Operation Epic Fury Enters Week Two as the Conflict Explodes Across Multiple Fronts
As Operation Epic Fury enters its second week, the US-Israeli war against Iran has metastasized into something far larger and more dangerous than anyone predicted nine days ago. Israeli tanks are rolling into Lebanon. A school strike has killed 168 people — most of them children. Trump is refusing to rule out ground troops in Iran. And China is watching nervously as the conflict threatens to reshape the entire global order.
Here’s everything you need to know about what’s happening right now.

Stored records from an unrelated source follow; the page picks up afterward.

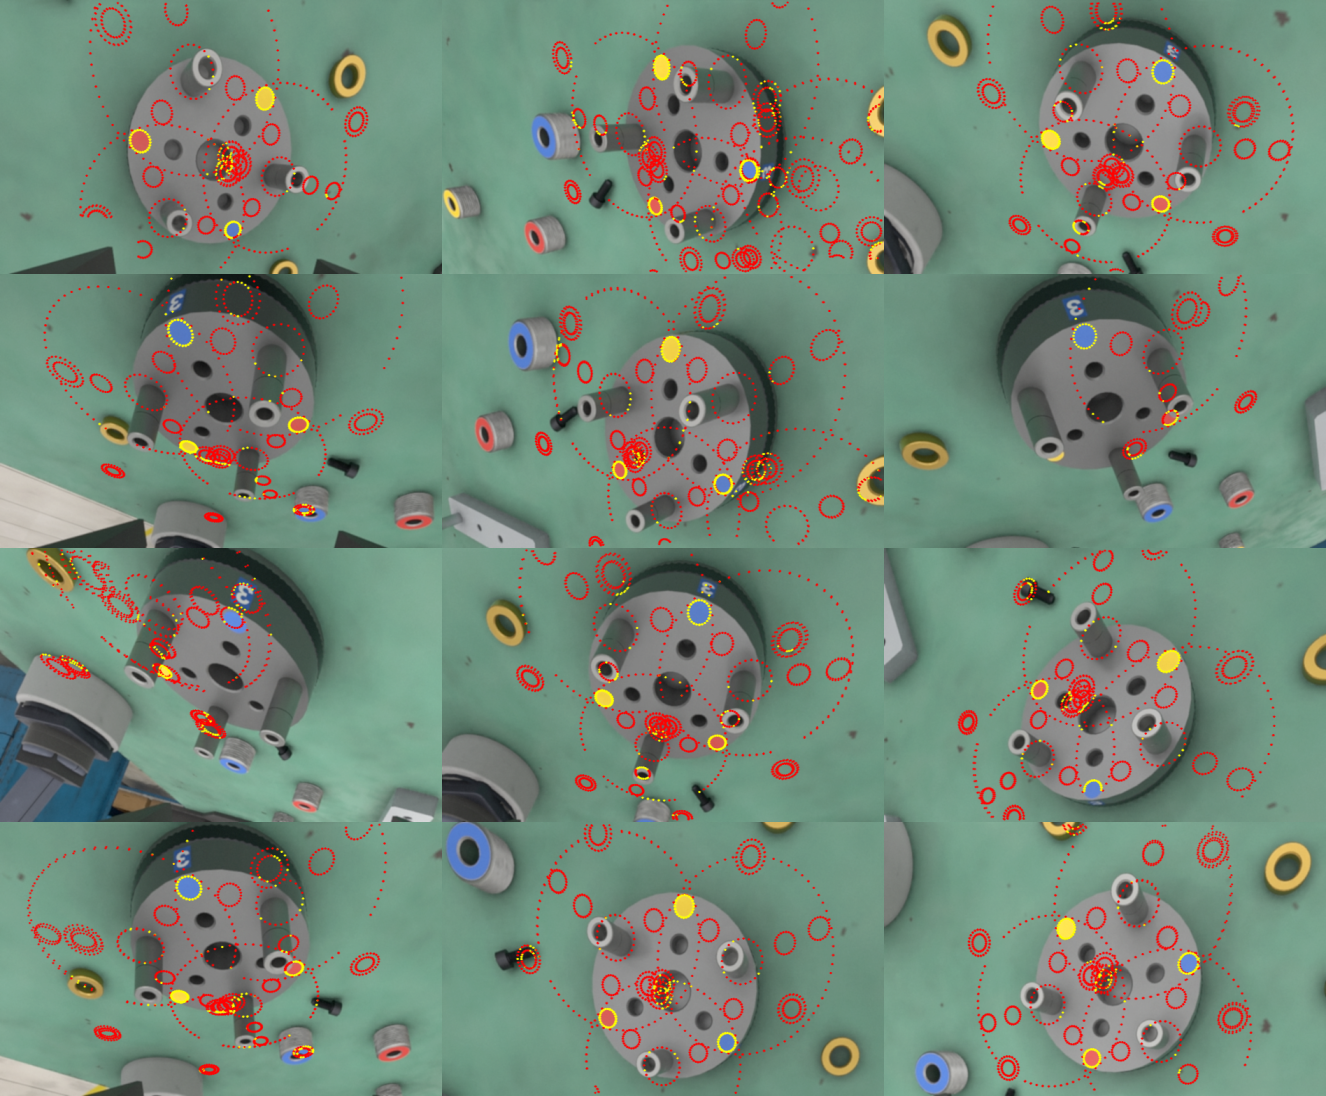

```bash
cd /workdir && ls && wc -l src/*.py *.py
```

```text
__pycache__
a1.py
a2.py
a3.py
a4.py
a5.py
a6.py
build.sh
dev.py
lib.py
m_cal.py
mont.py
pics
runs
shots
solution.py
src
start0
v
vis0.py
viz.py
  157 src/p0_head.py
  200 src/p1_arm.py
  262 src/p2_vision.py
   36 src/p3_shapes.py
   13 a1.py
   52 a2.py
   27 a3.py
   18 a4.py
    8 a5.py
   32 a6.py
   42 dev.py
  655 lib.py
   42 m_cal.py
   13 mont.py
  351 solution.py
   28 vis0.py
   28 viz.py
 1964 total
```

Israel Opens a Second Front: Ground Forces Push Into Lebanon
Israeli ground forces have begun pushing into southern Lebanon in what military officials describe as a “defensive operation” to protect northern Israeli communities. But the reality on the ground tells a different story.
BBC correspondents at the Israel-Lebanon border reported seeing dozens of tanks and armored bulldozers newly positioned right along the fence line on Friday morning. The Israel Defense Forces (IDF) have issued a massive evacuation order reaching roughly 27 kilometers (16 miles) into Lebanese territory — far deeper than any defensive buffer zone would require.
IDF Chief of Staff Eyal Zamir has stated the objective in Lebanon is the complete disarmament of Hezbollah, and that he “will not let up until that is done.”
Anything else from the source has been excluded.